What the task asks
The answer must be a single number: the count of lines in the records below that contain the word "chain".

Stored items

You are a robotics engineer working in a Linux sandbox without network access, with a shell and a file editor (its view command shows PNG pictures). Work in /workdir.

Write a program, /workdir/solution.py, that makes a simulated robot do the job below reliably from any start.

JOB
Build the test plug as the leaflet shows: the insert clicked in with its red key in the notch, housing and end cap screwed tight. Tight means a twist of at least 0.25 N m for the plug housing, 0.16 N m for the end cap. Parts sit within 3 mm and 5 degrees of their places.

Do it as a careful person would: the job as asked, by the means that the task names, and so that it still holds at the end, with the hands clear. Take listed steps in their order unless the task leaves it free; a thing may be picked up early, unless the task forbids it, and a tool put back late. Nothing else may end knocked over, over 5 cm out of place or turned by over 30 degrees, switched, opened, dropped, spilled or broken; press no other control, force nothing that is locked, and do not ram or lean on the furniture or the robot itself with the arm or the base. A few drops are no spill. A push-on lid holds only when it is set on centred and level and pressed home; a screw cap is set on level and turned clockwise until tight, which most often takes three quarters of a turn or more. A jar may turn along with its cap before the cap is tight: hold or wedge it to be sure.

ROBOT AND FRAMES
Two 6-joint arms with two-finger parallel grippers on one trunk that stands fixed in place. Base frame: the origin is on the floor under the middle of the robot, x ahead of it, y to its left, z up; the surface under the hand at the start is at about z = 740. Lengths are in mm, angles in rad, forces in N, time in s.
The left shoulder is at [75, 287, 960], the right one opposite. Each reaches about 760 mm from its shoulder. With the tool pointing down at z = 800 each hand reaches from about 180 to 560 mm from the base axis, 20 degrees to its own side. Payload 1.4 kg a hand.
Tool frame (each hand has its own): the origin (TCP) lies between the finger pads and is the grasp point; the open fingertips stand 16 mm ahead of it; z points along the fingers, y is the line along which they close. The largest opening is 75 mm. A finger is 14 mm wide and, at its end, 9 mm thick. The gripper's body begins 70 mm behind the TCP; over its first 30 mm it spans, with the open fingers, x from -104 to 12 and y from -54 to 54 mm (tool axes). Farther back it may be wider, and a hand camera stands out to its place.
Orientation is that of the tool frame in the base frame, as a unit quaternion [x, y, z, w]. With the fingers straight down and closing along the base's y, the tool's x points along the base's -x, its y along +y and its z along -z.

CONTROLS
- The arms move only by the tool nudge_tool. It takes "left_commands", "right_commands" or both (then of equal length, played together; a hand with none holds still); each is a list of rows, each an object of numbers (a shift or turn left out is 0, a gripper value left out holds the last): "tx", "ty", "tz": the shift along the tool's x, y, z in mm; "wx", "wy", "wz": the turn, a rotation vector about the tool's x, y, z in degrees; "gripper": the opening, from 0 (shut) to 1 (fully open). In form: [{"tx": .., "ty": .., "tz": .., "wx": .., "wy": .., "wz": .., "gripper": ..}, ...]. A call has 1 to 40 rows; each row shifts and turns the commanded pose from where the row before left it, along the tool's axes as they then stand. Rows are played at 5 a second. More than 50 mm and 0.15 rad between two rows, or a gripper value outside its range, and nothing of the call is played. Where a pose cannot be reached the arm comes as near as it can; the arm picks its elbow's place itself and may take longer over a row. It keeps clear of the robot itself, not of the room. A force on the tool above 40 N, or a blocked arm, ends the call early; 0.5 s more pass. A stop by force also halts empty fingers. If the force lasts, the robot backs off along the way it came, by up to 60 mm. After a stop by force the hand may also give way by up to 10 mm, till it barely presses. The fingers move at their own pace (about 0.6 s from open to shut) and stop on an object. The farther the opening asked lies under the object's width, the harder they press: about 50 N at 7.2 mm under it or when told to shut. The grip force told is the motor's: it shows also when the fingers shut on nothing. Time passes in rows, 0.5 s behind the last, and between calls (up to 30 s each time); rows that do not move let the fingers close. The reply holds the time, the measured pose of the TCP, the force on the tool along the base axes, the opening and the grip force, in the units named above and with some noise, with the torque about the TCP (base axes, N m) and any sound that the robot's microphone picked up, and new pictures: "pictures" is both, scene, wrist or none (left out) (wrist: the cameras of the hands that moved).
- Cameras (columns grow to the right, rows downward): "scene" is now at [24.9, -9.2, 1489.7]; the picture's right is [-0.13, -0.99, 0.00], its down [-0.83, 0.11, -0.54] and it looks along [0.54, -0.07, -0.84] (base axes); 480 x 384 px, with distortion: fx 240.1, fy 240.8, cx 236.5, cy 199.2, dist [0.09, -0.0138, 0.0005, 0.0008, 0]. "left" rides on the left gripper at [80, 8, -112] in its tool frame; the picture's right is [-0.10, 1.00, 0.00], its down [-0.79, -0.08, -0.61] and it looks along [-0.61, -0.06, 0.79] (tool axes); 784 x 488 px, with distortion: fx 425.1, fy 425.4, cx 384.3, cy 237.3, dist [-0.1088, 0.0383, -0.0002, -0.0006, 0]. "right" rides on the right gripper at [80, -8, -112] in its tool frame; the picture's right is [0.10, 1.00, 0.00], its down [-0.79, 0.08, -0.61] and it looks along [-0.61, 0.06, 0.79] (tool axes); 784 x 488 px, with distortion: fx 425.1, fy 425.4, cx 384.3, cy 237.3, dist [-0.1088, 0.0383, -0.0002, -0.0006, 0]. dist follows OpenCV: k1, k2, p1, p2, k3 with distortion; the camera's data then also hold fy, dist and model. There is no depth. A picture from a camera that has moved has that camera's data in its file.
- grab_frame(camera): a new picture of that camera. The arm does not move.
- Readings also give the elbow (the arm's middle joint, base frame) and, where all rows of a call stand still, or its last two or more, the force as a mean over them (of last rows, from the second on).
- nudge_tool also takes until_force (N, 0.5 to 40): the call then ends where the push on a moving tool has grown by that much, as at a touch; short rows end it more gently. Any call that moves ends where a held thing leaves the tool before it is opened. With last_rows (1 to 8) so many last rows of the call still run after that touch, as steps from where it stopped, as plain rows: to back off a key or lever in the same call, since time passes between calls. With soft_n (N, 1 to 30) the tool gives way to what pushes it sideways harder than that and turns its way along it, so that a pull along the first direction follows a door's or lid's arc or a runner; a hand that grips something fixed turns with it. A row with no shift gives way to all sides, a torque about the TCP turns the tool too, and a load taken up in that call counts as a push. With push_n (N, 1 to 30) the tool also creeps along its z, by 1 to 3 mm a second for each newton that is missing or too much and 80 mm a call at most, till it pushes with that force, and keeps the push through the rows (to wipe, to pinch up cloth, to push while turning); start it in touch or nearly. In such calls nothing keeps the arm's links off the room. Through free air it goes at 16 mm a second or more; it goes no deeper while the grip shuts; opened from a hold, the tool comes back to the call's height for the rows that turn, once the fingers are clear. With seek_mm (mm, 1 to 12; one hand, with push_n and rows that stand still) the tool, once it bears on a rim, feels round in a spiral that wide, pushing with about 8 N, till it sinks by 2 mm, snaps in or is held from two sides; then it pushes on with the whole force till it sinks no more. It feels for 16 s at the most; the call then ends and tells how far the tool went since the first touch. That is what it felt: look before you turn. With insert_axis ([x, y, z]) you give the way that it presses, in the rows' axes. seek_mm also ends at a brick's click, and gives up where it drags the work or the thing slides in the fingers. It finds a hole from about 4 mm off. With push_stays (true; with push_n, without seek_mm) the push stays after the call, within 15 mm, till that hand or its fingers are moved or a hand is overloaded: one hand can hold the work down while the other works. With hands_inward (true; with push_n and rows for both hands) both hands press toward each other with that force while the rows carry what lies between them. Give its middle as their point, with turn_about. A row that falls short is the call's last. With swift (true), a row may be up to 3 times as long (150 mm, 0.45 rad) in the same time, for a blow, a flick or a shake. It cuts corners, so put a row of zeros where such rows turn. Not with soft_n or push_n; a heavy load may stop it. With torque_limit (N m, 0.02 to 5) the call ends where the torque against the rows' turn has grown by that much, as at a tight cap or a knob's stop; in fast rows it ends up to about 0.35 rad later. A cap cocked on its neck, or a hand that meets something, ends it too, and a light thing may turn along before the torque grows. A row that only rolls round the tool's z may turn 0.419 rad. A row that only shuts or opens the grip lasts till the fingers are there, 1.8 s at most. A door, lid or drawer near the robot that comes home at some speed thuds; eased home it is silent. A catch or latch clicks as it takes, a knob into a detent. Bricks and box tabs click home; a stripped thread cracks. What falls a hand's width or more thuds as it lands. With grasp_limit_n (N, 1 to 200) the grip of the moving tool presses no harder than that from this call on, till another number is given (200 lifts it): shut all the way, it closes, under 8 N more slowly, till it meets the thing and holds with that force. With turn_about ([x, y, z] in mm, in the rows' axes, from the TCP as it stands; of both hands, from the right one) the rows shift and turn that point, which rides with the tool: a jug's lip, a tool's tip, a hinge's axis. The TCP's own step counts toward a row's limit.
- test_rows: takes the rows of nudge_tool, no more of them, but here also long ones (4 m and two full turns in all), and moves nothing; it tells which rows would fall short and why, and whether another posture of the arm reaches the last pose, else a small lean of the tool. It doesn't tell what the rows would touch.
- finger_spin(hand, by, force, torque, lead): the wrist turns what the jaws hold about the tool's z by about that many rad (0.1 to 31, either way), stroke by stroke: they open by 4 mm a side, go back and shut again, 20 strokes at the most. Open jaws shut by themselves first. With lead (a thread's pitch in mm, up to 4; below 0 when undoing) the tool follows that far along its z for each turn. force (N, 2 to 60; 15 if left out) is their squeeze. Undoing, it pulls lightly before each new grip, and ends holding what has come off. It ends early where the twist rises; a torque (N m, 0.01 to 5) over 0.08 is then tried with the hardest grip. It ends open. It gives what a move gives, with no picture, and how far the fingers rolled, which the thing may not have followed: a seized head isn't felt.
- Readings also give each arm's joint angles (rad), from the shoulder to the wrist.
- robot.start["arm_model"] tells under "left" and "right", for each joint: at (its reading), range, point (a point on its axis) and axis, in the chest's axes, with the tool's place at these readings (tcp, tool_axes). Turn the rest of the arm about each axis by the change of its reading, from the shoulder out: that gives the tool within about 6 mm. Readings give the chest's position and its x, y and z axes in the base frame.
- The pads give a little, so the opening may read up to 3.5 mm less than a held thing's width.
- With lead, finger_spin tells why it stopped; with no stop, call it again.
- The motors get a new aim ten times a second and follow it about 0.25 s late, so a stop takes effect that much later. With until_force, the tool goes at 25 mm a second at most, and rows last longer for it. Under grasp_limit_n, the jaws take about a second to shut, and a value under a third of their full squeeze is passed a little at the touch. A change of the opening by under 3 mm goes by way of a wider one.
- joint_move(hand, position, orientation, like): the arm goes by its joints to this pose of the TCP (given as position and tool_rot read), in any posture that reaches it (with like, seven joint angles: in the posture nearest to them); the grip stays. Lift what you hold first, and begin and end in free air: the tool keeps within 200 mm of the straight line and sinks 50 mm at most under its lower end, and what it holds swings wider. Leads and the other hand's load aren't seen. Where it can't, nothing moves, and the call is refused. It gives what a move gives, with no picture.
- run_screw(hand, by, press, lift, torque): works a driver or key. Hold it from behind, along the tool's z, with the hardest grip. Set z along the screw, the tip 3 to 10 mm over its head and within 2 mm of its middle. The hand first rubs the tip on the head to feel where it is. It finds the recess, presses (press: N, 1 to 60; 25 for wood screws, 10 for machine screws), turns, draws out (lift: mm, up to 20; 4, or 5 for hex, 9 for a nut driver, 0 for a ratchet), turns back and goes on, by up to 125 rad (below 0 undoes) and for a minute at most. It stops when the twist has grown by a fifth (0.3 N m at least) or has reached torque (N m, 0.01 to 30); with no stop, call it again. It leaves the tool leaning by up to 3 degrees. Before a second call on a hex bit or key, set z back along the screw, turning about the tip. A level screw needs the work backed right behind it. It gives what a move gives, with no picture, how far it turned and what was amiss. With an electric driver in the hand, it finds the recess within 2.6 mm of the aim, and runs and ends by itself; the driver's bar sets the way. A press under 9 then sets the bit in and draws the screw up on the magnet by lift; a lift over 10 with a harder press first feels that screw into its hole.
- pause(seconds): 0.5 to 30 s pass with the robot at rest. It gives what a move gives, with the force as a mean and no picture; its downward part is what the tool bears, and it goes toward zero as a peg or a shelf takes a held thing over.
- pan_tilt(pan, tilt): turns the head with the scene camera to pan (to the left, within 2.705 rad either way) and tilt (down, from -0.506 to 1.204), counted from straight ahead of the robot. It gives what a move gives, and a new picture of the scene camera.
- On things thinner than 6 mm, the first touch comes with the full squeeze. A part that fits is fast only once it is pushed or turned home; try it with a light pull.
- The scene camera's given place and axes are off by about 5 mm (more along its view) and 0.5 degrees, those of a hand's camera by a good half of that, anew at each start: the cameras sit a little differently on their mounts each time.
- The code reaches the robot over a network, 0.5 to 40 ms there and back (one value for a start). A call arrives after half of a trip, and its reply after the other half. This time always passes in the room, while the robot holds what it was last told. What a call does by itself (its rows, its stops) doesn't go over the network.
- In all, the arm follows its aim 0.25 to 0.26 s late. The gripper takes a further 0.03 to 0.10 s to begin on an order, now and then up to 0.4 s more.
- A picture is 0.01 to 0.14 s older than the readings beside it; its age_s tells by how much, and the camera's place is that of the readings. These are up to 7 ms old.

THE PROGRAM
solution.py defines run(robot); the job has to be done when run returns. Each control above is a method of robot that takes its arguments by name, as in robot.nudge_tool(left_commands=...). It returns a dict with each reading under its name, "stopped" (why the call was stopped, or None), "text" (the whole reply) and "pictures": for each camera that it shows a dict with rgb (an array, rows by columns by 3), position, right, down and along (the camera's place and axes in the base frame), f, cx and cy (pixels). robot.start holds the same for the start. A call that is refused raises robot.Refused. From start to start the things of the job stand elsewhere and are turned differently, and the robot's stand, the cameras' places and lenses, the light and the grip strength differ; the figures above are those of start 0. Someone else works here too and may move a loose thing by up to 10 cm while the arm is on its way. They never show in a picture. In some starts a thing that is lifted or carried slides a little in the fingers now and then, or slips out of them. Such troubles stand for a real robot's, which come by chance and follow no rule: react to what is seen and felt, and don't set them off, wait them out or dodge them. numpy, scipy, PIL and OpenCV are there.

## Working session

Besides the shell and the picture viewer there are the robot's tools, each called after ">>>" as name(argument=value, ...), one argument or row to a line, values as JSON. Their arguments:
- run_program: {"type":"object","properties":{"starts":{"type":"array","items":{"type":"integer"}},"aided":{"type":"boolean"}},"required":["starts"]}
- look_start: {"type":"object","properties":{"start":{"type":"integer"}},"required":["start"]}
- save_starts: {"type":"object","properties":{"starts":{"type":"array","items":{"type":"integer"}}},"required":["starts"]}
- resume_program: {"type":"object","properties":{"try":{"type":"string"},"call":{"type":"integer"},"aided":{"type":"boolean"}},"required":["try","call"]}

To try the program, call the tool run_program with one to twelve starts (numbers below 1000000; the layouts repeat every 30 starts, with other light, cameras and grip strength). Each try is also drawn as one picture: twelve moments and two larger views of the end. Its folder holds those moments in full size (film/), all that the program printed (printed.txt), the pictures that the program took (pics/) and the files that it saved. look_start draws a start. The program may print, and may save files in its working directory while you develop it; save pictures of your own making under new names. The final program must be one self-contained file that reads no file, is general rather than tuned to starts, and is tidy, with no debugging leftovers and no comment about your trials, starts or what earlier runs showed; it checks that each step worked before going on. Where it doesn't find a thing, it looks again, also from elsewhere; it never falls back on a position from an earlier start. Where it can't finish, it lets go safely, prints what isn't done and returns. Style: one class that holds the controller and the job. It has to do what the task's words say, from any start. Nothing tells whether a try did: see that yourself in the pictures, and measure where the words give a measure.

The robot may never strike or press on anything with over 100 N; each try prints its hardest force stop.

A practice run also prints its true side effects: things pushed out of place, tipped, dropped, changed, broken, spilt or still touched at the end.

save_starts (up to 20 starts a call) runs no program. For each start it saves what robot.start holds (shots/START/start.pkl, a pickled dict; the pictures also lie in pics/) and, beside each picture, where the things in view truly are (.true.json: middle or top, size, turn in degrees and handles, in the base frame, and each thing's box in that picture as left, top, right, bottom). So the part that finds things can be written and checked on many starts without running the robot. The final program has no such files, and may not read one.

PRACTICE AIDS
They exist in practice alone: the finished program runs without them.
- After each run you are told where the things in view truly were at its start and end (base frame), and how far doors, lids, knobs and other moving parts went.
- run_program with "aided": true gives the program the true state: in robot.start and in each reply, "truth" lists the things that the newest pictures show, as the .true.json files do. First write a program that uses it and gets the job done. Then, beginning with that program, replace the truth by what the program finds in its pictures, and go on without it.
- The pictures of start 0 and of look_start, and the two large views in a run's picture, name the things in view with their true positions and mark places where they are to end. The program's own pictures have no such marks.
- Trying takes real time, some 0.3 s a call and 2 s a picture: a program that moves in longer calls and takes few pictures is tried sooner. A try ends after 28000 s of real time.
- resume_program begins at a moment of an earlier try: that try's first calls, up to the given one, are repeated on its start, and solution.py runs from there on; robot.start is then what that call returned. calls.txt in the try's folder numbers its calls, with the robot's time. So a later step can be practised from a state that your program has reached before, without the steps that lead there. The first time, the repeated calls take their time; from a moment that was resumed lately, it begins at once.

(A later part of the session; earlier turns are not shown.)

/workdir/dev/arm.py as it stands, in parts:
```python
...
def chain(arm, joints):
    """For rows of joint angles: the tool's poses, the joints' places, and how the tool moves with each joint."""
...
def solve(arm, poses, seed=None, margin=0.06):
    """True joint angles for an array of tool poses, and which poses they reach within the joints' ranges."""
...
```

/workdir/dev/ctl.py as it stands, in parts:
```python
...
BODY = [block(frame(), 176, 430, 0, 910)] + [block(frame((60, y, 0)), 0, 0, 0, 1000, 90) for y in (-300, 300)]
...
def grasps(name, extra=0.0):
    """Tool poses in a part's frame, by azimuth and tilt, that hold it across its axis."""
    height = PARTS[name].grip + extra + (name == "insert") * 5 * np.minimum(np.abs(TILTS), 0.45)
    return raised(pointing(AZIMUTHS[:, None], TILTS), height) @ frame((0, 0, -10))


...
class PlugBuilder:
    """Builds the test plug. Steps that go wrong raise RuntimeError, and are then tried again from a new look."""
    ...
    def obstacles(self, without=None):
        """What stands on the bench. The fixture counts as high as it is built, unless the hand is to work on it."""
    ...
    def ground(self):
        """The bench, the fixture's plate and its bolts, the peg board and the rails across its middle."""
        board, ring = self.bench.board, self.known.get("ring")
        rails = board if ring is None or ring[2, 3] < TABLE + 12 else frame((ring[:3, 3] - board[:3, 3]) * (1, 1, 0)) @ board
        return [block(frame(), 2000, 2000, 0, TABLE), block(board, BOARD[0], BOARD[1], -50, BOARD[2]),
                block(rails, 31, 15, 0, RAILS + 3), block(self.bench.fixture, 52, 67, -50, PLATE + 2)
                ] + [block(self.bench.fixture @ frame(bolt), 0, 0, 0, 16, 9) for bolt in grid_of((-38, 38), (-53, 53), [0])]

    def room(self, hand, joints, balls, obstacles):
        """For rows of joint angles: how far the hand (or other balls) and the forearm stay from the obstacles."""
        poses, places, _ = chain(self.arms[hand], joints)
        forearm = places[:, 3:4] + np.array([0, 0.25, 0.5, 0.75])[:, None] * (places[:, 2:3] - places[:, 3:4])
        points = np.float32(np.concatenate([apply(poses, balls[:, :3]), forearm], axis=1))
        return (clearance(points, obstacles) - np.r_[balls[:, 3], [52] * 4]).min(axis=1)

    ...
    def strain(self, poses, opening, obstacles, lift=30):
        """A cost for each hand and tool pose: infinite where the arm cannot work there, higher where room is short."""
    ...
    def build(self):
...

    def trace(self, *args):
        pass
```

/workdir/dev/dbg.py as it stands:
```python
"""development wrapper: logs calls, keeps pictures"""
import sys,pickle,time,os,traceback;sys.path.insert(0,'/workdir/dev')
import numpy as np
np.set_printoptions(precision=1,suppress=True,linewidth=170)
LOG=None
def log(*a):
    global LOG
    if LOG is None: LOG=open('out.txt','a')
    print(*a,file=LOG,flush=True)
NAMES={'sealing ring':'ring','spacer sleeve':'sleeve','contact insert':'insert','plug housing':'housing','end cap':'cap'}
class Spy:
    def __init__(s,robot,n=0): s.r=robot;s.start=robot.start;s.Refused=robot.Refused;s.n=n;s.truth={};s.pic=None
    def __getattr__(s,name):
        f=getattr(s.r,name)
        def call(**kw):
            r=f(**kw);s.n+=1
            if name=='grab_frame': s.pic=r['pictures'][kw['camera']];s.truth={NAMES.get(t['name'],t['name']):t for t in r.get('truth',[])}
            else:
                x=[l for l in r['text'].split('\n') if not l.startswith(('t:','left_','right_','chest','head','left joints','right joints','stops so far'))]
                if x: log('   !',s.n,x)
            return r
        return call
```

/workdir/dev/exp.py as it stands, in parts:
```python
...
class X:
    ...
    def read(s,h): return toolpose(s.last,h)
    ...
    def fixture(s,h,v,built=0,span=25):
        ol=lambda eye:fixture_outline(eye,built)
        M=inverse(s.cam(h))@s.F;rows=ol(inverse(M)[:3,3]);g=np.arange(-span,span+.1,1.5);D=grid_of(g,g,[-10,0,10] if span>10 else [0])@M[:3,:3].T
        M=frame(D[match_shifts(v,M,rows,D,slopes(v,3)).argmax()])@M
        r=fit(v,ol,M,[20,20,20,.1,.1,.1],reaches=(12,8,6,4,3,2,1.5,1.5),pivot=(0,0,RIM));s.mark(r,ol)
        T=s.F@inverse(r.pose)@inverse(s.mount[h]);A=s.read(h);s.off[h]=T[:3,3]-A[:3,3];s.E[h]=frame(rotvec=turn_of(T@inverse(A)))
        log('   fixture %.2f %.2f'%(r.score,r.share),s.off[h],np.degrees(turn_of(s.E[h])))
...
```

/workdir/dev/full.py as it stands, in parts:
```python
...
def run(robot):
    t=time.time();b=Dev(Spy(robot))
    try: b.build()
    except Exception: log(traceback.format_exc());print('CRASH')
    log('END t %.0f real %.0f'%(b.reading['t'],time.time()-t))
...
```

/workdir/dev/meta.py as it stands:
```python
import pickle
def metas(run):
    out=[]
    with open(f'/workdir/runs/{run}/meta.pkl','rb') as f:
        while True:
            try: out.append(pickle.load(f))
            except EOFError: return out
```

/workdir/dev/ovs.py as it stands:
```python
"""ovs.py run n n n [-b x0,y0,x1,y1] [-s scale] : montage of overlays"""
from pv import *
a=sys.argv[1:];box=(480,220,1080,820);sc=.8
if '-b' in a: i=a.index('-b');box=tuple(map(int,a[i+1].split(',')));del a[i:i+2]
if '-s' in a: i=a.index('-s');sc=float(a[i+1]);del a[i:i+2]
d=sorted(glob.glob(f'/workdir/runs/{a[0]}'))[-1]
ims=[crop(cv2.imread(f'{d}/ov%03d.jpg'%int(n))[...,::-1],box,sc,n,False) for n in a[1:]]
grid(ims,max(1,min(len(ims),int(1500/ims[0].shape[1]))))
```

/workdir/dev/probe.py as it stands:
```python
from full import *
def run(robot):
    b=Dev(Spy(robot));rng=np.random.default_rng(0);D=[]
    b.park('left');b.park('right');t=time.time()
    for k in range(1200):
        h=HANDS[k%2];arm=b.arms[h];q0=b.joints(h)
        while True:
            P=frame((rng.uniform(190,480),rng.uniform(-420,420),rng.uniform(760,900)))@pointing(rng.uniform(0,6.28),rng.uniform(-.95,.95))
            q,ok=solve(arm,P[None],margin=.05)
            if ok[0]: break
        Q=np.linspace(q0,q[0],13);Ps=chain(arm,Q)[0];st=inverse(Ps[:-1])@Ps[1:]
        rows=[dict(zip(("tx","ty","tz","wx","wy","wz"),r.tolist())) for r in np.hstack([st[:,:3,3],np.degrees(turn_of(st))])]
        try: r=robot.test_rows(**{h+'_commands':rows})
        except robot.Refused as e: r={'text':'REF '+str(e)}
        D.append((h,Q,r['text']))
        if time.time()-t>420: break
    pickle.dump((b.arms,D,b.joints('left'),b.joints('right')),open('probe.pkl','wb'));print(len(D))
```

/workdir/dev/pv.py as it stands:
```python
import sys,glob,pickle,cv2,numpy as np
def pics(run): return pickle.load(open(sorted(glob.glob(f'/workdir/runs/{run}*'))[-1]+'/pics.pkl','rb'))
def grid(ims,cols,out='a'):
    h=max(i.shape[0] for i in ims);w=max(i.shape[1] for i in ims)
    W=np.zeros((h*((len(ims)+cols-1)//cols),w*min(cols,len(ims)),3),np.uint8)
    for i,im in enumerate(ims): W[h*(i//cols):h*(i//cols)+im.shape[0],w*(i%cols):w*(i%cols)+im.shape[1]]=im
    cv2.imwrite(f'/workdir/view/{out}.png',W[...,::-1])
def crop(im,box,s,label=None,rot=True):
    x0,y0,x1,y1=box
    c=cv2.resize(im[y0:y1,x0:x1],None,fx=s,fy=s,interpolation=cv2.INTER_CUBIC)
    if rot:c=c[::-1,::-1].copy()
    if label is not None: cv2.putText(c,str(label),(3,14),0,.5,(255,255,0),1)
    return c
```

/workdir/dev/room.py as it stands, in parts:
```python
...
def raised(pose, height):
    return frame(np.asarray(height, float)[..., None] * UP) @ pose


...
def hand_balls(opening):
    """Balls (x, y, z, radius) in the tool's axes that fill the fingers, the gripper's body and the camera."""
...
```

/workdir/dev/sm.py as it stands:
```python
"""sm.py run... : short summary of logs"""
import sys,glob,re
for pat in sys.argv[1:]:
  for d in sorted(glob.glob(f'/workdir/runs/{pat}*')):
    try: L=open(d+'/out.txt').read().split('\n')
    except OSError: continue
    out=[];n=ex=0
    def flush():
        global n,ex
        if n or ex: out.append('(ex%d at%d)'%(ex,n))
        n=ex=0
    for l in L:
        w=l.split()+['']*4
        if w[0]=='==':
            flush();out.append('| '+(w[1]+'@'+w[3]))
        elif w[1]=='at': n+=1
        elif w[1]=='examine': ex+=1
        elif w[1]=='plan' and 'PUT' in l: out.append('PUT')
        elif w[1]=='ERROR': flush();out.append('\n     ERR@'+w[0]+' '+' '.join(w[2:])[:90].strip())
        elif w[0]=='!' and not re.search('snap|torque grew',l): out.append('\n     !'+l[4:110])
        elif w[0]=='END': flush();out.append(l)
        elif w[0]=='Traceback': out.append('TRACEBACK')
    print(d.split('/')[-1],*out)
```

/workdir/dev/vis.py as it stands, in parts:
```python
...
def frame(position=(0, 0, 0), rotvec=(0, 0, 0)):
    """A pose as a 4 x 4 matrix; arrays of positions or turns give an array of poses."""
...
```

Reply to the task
3